Data from the National Bureau of Statistics show that China’s consumer price index. Which measures inflation, rose 1.5% year-on-year in October, up from 0.7% in September.

“China has ample supply of key livelihood commodities…Considering the recent fall in energy prices such as coal and some raw materials. China is confident and capable of keeping the overall price level stable,” said Guo Liyan, a researcher at the National Development and Reform Commission’s Macroeconomic Research Institute.

With effective measures to stabilize supply and price. The Vegetable prices across the country have dropped a bit in the case of good weather alleviating tight supply.

As of Monday, the average wholesale price of 28 vegetables monitored by the Ministry of Agriculture. Rural Affairs was 5.71 yuan (90 cents) per kilogram, a 1.2% drop from Friday.

In response to the recent increase in coal prices. the government announced a series of cooling measures since October, such as increasing production, cracking down on price hikes, and market collusion.

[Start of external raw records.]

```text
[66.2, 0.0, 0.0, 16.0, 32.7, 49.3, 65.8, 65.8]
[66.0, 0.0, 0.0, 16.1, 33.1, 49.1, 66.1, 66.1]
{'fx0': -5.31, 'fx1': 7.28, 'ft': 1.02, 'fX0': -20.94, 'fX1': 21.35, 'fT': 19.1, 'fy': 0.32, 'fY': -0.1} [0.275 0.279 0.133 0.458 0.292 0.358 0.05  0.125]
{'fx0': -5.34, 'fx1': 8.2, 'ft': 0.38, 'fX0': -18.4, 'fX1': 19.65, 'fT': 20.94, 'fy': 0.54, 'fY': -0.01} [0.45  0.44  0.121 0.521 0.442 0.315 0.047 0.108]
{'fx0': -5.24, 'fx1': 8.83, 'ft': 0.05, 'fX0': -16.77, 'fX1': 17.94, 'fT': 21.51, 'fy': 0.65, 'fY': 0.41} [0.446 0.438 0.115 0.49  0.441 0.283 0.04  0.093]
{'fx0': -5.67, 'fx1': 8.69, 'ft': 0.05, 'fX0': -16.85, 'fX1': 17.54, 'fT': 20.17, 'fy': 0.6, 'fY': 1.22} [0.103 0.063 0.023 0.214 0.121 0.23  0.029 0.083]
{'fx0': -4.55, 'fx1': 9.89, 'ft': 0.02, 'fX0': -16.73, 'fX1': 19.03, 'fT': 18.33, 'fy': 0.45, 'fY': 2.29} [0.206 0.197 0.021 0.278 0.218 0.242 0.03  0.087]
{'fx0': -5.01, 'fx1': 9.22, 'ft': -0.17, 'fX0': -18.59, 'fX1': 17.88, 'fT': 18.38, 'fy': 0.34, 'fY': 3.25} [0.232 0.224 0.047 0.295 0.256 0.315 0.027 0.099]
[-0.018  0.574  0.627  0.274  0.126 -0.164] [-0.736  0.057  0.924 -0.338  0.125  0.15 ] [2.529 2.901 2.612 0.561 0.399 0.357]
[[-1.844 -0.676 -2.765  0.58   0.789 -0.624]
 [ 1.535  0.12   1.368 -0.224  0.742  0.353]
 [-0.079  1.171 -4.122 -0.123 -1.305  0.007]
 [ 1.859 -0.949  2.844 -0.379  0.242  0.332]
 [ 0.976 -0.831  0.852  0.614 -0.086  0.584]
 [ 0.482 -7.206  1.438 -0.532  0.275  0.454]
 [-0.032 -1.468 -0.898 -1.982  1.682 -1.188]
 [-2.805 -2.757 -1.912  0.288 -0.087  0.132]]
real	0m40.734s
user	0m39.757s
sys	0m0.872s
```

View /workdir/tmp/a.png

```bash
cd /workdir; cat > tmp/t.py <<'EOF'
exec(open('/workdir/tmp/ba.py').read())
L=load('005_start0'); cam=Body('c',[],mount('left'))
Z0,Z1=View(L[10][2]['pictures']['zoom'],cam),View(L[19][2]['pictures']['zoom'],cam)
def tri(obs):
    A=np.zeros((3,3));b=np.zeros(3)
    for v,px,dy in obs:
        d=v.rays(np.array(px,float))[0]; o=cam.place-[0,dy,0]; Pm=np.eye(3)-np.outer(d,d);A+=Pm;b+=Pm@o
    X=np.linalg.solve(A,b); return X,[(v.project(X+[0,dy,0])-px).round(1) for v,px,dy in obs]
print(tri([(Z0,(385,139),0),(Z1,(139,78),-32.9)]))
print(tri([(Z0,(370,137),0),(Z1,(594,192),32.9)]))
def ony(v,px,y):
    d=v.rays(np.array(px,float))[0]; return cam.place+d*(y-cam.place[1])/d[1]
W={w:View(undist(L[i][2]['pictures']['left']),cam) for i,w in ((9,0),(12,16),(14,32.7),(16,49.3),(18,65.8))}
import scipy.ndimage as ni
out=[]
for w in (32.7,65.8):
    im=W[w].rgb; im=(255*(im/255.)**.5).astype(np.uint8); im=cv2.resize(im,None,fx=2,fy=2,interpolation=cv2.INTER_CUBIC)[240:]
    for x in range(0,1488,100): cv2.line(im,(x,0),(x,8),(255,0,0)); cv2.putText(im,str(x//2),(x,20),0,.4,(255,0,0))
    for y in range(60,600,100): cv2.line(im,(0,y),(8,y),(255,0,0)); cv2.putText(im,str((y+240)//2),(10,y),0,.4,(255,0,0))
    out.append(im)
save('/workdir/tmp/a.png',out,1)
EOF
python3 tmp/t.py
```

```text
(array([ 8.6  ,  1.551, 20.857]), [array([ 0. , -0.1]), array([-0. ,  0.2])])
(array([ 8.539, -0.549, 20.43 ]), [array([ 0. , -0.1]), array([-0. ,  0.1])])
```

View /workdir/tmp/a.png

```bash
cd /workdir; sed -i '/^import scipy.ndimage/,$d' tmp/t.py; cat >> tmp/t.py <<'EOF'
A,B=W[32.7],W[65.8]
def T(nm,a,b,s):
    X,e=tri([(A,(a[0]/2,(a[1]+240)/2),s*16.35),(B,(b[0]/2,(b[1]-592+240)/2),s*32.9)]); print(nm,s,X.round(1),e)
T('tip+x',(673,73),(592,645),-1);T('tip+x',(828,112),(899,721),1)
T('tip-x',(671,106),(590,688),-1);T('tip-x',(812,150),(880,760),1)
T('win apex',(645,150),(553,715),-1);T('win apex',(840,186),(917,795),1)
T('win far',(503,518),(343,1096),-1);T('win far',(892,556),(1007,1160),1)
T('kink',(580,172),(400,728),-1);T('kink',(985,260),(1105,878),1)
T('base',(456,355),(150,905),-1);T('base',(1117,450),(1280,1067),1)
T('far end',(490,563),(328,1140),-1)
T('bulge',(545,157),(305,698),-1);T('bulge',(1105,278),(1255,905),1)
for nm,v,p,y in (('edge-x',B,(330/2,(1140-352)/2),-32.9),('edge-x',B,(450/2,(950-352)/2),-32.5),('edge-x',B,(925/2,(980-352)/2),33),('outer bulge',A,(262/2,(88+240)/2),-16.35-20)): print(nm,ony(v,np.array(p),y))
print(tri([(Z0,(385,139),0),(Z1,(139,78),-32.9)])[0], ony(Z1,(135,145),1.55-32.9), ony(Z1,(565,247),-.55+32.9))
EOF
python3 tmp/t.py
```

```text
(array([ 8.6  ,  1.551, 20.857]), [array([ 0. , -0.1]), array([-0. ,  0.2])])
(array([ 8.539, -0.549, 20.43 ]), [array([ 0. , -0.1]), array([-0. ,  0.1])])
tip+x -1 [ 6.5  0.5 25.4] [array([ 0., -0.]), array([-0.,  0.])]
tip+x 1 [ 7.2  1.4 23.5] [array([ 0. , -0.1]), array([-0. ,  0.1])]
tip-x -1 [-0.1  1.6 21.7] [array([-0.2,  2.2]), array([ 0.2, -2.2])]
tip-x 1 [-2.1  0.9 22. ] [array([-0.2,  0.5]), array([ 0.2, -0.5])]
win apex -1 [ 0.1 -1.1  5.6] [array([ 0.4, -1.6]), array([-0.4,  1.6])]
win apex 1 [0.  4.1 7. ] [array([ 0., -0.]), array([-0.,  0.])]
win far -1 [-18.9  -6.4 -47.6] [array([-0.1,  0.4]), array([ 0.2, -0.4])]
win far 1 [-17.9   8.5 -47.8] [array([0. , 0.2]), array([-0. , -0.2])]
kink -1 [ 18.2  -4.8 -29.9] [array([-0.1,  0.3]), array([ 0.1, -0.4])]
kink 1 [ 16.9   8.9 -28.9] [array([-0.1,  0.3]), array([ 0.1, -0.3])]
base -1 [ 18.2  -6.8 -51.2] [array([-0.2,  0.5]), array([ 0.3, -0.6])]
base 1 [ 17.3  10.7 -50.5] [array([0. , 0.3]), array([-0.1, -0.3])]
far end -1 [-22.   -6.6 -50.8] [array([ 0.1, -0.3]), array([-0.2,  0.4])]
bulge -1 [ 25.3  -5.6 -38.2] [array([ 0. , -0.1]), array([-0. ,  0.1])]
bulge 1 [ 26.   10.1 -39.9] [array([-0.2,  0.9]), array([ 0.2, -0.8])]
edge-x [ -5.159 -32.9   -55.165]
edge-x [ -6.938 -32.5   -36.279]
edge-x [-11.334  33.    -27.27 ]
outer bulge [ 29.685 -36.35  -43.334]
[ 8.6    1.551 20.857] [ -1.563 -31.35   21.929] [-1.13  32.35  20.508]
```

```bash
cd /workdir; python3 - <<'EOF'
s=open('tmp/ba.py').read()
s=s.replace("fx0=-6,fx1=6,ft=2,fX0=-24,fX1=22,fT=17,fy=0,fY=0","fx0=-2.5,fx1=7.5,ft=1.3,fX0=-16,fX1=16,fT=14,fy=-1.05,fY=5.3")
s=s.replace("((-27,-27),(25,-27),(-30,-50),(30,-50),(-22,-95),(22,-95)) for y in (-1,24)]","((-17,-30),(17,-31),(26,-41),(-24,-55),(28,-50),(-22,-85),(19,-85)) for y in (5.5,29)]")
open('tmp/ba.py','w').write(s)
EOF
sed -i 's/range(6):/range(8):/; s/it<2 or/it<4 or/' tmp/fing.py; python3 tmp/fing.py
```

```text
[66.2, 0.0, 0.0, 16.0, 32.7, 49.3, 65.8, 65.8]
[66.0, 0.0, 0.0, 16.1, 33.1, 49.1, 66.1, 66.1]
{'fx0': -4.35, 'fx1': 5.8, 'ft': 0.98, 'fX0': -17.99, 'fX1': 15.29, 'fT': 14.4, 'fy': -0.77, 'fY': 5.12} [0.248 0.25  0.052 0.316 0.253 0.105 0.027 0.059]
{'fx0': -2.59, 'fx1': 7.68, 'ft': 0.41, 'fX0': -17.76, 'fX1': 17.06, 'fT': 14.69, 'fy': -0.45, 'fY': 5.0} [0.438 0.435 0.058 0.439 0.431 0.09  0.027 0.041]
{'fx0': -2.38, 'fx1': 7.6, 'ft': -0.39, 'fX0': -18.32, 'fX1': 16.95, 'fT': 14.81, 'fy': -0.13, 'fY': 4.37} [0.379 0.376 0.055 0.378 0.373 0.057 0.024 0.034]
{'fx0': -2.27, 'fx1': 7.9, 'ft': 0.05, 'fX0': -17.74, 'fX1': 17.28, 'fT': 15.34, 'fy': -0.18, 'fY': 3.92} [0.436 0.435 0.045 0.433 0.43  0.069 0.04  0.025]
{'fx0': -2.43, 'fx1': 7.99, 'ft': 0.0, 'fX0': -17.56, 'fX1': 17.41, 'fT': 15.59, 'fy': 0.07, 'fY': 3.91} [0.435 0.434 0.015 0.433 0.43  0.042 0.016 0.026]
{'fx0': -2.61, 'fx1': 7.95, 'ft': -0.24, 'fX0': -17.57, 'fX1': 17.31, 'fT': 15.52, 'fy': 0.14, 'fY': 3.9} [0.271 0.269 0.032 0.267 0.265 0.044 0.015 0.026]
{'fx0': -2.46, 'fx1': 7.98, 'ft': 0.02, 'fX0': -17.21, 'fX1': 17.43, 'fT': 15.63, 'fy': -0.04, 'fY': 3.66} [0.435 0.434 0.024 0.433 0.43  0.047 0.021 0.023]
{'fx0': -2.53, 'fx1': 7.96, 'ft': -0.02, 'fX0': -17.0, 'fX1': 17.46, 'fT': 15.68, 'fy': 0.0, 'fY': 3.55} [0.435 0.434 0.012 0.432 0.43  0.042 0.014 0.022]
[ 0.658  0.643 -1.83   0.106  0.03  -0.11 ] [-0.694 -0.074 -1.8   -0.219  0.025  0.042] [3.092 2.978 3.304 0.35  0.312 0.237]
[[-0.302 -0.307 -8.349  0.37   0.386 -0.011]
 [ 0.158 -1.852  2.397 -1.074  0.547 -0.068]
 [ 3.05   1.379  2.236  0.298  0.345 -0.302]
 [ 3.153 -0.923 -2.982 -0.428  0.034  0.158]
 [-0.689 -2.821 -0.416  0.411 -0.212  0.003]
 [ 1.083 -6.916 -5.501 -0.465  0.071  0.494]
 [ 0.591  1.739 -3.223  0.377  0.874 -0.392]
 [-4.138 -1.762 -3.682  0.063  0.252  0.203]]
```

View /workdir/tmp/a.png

The National Development and Reform Commission stated in a statement issued on Monday that since November. The average daily coal supply of key power plants has reached 8.1 million tons, an increase of more than 30% year-on-year.

As of Saturday, coal inventories in power plants nationwide reached 143 million tons. An increase of more than 35 million tons from the end of October, enough for 23 days of consumption. The National Development and Reform Commission added that by the end of this month. This figure is expected to exceed 150 million tons.

Looking forward to the rest of this year and next, Guo Wengui said that China’s supply of consumer goods and basic energy is sufficient. Especially for key commodities such as grains, oils, meat, eggs, milk, fresh vegetables and fruits, and the overall price level will continue to remain stable.

Louis Kuys, head of the Asian Economics Department of the Oxford Institute for Economic Research. A think tank, said that with the reversal of the sharp rise in global commodity prices next year, the rise in PPI inflation will be temporary, and the conduction effect of the recent increase in electricity prices will gradually dissipate.

“Although we expect that further increases in PPI inflation will push up CPI inflation. We do not think the latter will become a serious issue for monetary policy,” Kuijs said. “We expect CPI inflation to rise from almost zero year-on-year in the first quarter of this year to an average of 2.9% year-on-year in 2022. The low base effect and higher energy prices will play a key role.”